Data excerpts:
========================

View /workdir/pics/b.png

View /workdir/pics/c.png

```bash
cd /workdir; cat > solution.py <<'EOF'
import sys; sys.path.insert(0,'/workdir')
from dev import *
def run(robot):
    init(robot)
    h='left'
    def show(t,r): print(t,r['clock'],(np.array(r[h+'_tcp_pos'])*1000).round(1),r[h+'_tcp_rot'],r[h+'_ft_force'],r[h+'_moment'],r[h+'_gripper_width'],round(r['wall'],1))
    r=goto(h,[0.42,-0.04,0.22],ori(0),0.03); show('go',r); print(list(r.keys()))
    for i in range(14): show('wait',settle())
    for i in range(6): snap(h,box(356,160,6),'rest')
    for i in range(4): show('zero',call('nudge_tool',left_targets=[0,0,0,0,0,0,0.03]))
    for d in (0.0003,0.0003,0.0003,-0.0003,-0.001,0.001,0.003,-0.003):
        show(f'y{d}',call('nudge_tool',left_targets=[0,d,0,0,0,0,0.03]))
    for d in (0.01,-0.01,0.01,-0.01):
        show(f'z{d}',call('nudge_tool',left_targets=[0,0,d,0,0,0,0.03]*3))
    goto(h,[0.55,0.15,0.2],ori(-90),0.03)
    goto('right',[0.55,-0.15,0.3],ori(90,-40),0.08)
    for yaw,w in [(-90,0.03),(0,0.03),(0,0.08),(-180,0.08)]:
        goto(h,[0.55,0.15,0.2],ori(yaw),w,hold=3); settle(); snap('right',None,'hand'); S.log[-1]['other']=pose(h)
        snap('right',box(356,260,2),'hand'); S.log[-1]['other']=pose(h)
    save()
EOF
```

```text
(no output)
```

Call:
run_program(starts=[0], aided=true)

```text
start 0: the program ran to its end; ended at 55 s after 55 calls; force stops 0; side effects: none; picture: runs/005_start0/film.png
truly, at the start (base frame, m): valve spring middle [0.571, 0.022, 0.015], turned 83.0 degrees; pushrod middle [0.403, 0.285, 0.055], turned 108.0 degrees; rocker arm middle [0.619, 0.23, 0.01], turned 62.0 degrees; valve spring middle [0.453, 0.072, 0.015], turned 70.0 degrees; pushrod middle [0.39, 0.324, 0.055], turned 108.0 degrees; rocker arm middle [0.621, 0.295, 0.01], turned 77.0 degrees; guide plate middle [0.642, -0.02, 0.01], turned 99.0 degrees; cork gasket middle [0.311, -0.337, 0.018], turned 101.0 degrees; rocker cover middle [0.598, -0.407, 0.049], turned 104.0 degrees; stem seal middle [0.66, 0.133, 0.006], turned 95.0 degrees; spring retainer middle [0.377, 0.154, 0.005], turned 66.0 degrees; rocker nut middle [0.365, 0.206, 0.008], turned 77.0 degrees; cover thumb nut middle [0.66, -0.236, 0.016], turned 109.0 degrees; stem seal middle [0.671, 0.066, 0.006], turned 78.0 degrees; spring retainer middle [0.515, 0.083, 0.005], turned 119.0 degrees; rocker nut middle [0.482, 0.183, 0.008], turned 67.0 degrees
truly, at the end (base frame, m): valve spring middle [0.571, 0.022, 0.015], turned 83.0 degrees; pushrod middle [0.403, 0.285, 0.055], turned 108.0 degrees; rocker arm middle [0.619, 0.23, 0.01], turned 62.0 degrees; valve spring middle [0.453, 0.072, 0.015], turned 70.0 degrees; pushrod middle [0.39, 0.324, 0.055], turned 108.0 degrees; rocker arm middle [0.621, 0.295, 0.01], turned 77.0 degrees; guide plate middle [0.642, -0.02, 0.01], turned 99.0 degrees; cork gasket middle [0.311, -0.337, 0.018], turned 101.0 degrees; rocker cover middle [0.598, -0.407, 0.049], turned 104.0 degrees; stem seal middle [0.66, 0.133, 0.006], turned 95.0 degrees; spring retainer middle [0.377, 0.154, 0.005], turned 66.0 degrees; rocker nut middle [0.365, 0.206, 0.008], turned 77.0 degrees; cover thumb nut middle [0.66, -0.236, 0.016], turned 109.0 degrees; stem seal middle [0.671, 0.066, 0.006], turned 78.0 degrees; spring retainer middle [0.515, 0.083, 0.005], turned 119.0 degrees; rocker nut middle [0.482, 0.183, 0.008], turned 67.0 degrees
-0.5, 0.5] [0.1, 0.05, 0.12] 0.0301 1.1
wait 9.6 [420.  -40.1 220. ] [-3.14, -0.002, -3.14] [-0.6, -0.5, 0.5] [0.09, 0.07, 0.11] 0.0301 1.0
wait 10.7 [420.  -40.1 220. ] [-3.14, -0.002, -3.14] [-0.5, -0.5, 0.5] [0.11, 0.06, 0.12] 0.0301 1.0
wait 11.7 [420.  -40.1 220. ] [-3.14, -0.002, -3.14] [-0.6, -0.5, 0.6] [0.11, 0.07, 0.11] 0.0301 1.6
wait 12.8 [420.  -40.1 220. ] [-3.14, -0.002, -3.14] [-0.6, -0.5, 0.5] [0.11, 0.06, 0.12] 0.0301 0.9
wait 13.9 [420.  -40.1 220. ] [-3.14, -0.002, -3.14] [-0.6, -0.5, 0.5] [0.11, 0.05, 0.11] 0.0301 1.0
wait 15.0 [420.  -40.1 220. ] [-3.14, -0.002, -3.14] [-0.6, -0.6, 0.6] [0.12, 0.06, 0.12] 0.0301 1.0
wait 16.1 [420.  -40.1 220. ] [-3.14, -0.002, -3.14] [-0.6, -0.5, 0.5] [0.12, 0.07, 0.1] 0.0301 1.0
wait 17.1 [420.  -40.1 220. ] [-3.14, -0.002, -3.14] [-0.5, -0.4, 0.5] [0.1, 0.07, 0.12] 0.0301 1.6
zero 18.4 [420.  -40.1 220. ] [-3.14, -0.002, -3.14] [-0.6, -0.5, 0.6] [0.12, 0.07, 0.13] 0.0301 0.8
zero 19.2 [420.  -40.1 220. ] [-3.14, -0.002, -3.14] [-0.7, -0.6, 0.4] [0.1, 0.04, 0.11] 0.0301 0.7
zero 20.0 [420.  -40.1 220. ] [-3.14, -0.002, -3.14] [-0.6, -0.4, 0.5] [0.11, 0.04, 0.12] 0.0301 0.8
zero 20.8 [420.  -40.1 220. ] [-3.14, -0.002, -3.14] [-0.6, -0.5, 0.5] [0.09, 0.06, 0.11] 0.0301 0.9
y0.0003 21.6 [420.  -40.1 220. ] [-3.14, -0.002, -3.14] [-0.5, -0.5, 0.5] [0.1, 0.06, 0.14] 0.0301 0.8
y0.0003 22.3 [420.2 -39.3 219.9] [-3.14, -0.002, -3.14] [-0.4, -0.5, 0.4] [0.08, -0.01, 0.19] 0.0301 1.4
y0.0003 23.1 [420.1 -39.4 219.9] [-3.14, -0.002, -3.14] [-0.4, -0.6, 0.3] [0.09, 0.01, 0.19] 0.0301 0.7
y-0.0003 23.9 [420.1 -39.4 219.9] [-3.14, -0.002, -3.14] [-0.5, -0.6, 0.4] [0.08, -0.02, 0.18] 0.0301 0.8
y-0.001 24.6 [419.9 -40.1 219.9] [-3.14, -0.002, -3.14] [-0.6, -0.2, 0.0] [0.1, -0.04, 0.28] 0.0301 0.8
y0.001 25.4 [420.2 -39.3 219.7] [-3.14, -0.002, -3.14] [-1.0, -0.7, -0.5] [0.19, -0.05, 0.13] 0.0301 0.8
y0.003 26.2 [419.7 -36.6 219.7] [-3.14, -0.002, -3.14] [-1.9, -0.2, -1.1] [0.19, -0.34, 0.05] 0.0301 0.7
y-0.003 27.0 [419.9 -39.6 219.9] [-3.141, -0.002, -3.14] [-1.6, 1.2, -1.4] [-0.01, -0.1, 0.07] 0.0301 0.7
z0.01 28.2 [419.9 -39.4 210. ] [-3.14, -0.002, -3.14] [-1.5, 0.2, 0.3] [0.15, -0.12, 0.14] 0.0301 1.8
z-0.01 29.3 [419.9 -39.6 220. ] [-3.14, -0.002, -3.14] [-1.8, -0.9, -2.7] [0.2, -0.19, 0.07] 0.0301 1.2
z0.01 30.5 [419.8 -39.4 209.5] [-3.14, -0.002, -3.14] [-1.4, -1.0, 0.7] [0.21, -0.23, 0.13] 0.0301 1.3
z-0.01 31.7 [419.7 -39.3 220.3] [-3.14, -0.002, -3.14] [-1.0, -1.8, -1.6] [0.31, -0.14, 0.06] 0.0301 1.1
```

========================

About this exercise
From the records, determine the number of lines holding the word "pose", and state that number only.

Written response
2